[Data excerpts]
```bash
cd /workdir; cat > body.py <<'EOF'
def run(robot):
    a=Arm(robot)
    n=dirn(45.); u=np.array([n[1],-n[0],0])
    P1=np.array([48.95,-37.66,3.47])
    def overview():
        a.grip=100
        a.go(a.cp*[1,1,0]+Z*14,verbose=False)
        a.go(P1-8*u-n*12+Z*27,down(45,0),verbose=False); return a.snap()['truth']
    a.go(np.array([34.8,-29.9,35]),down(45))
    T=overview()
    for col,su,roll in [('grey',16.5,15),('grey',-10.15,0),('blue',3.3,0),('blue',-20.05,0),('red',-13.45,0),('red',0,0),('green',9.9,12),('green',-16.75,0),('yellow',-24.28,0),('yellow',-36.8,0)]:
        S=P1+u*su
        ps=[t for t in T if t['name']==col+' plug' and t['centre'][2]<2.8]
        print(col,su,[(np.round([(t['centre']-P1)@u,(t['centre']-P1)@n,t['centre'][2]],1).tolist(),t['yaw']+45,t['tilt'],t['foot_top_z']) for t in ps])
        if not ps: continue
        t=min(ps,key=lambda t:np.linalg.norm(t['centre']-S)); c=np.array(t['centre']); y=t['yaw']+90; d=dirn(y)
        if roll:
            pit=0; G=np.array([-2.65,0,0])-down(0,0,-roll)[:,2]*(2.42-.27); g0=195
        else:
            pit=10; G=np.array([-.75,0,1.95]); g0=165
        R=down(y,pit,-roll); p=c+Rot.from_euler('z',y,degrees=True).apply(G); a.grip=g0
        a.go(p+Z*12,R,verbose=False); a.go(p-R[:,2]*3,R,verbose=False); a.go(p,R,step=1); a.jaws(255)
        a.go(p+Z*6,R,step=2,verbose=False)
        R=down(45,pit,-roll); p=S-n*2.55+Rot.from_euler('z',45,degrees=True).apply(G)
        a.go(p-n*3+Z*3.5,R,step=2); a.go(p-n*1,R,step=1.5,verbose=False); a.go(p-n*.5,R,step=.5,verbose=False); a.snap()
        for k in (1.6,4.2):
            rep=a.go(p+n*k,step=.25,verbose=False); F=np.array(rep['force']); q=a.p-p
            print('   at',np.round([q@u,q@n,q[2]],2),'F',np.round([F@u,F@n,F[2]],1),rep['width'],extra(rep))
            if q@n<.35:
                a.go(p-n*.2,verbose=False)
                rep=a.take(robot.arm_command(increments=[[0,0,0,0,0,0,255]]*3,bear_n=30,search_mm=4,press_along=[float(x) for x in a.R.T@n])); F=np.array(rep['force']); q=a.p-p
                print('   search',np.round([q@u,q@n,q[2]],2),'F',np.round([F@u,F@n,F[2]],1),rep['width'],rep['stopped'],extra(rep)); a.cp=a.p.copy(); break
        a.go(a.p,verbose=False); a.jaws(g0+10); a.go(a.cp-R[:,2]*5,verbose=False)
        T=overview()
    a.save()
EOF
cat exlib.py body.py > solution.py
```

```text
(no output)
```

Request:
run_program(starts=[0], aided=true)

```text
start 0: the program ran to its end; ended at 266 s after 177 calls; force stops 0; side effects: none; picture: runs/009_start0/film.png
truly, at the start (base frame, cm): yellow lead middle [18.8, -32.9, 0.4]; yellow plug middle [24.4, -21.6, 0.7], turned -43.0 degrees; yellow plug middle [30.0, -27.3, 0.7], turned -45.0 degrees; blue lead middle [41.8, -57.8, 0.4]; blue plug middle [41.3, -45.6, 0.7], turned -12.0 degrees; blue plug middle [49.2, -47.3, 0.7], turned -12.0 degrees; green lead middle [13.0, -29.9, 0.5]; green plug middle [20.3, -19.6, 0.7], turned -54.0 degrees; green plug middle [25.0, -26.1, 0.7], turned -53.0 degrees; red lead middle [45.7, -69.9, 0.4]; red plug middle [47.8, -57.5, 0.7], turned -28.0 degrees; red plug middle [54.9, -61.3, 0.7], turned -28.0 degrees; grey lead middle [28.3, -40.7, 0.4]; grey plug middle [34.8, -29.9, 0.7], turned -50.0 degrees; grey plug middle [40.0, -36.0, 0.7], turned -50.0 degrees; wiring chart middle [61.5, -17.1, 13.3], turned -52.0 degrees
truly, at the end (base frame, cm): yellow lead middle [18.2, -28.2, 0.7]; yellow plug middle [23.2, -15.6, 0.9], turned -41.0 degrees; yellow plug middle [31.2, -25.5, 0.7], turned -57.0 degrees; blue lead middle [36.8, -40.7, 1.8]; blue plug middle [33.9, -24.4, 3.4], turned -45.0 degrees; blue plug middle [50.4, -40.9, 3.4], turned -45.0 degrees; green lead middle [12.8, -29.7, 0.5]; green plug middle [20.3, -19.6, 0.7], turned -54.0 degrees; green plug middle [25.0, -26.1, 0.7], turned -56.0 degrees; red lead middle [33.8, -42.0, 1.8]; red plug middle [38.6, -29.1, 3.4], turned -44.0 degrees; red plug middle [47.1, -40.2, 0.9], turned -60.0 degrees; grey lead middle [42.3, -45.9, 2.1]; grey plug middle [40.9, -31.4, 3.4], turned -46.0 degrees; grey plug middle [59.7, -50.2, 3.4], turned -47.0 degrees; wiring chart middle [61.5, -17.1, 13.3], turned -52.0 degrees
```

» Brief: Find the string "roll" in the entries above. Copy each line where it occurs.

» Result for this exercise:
    for col,su,roll in [('grey',16.5,15),('grey',-10.15,0),('blue',3.3,0),('blue',-20.05,0),('red',-13.45,0),('red',0,0),('green',9.9,12),('green',-16.75,0),('yellow',-24.28,0),('yellow',-36.8,0)]:
        if roll:
            pit=0; G=np.array([-2.65,0,0])-down(0,0,-roll)[:,2]*(2.42-.27); g0=195
        R=down(y,pit,-roll); p=c+Rot.from_euler('z',y,degrees=True).apply(G); a.grip=g0
        R=down(45,pit,-roll); p=S-n*2.55+Rot.from_euler('z',45,degrees=True).apply(G)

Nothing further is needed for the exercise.